Yes, it's terribly simple. The good guys are always stalwart and true, the bad guys are easily distinguished by their pointy horns or black hats, and, uh, we always defeat them and save the day. No one ever dies, and everybody lives happily ever after.

Giles ,'Conversations with Dead People'


The Great Write Way, Chapter Two: Twice upon a time...  

A place for Buffistas to discuss, beta and otherwise deal and dish on their non-fan fiction projects.


Strix - May 17, 2006 9:18:05 pm PDT #6744 of 10001
A dress should be tight enough to show you're a woman but loose enough to flee from zombies. — Ginger

I plead editing sophomore research papers all night before I wrote that.

Obviously, bad grammar is infectious.

And I am off to bed now, so my brain can regenerate. Hopefully. Argh.

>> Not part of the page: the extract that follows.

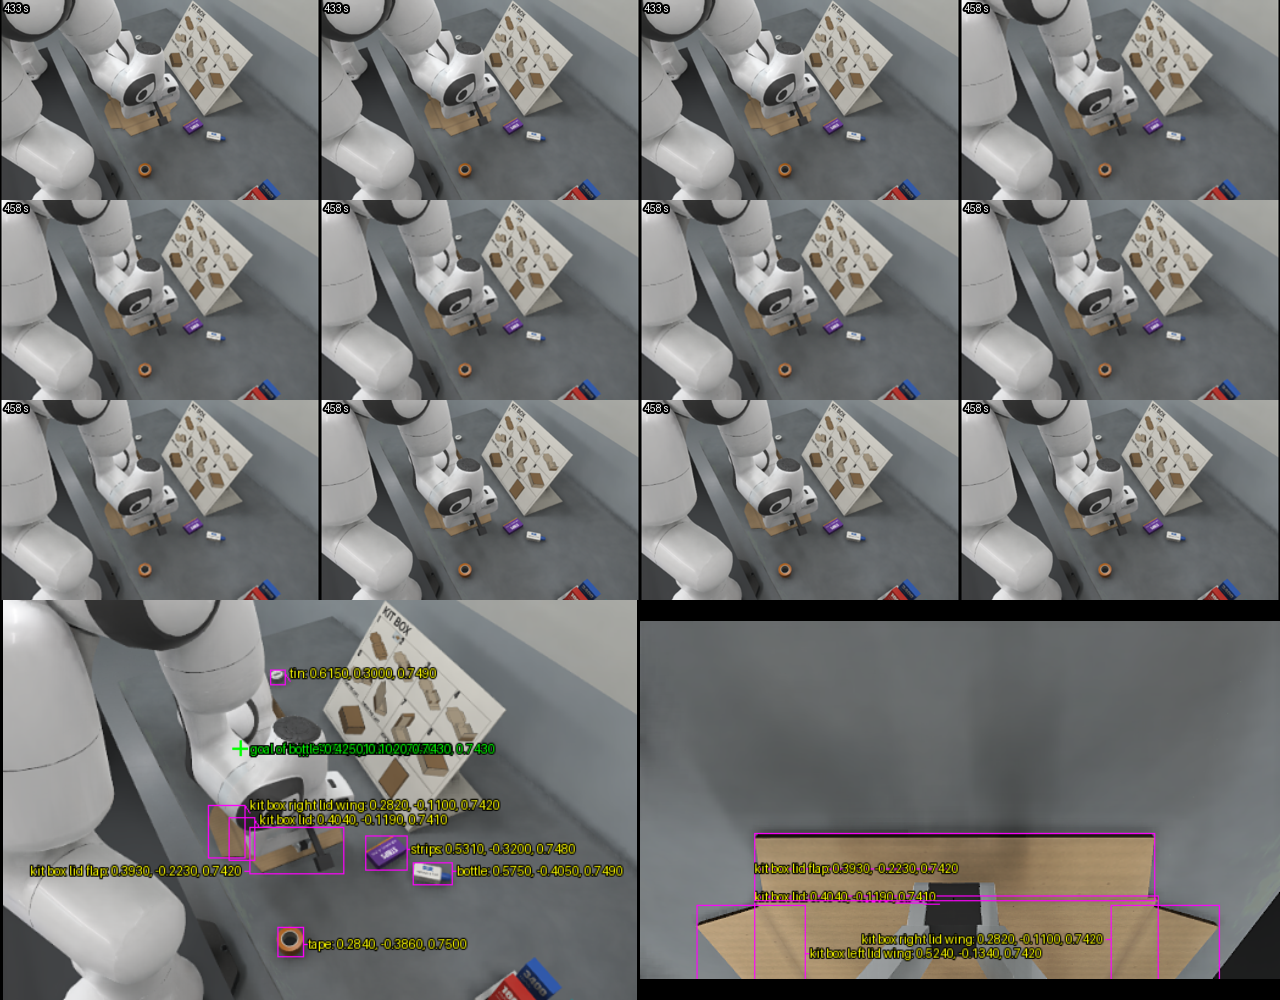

Topic!Cindy - May 18, 2006 1:45:42 am PDT #6745 of 10001
What is even happening?

Erin, that hymn came to my mind as soon as I saw Teppy's latest challenge. Beautiful piece. I actually liked your original organization better, I think.

For what it's worth, the hymn lyrics are present tense (walks/talks/tells/share/tarry).


Typo Boy - May 18, 2006 9:01:05 am PDT #6746 of 10001
Calli: My people have a saying. A man who trusts can never be betrayed, only mistaken.Avon: Life expectancy among your people must be extremely short.

T!C it was wonderful piece. I think the new organization may make it stronger for an audience who has not shared the experience so much - non-church goers.

It start with a narrative fact (non-church goer, not thinking about jesus grandma is dead.) then a commonplace scent from a commonplace activity (unwrapping a mint) evokes memories of lesss common place and invokes a mystery. And then you've got the story, the church and being slipped the mints, and drawing in the program. And the powerful ending, her and Christ chilling amongst the roses.

I was a little reluctant to give this feedback. Obviously, organization in fiction is a very personal thing; what order to tell things in is very subjective. But this other order felt so right, I thought it might be useful.


Pete, Husband of Jilli - May 19, 2006 7:34:12 pm PDT #6747 of 10001
"I've got a gun! I've got a mother-flippin' gun!" - Moss, The IT Crowd

I am so utterly adorable.
My denial of same, deplorable.
I'd quite like a willy
Either wet or dry
It may seem mad, but it's no lie,
I'd like a tiara before I die.


Typo Boy - May 19, 2006 7:45:53 pm PDT #6748 of 10001
Calli: My people have a saying. A man who trusts can never be betrayed, only mistaken.Avon: Life expectancy among your people must be extremely short.

One can but try.
Glad you came by.
If just to say hi.
You're one great guy.


Pete, Husband of Jilli - May 19, 2006 7:47:51 pm PDT #6749 of 10001
"I've got a gun! I've got a mother-flippin' gun!" - Moss, The IT Crowd

May I ask why
Your esteem is so high,
That if I were nigh,
You'd buy me pie?


Pete, Husband of Jilli - May 19, 2006 8:32:13 pm PDT #6750 of 10001
"I've got a gun! I've got a mother-flippin' gun!" - Moss, The IT Crowd

In the Hospitality Suite
They thought it'd be neat
To pretend to be Pete
And play up the 'Sweet'

But now I am back
To find I've been hacked
Facing a fuckton of flack
Though I didn't do jack

But everything's fine
Pay heed to the signs
Cos after this line
Vengeance is mine...

Have camera. Prepare for war, mother-fuckers.

Luv, Pete


Strix - May 21, 2006 5:43:04 pm PDT #6751 of 10001
A dress should be tight enough to show you're a woman but loose enough to flee from zombies. — Ginger

Strix - May 21, 2006 5:43:10 pm PDT #6752 of 10001
A dress should be tight enough to show you're a woman but loose enough to flee from zombies. — Ginger

Strix - May 25, 2006 5:20:00 pm PDT #6753 of 10001
A dress should be tight enough to show you're a woman but loose enough to flee from zombies. — Ginger

Wow, I totally killed it dead. Deader than a dead naked mole rat.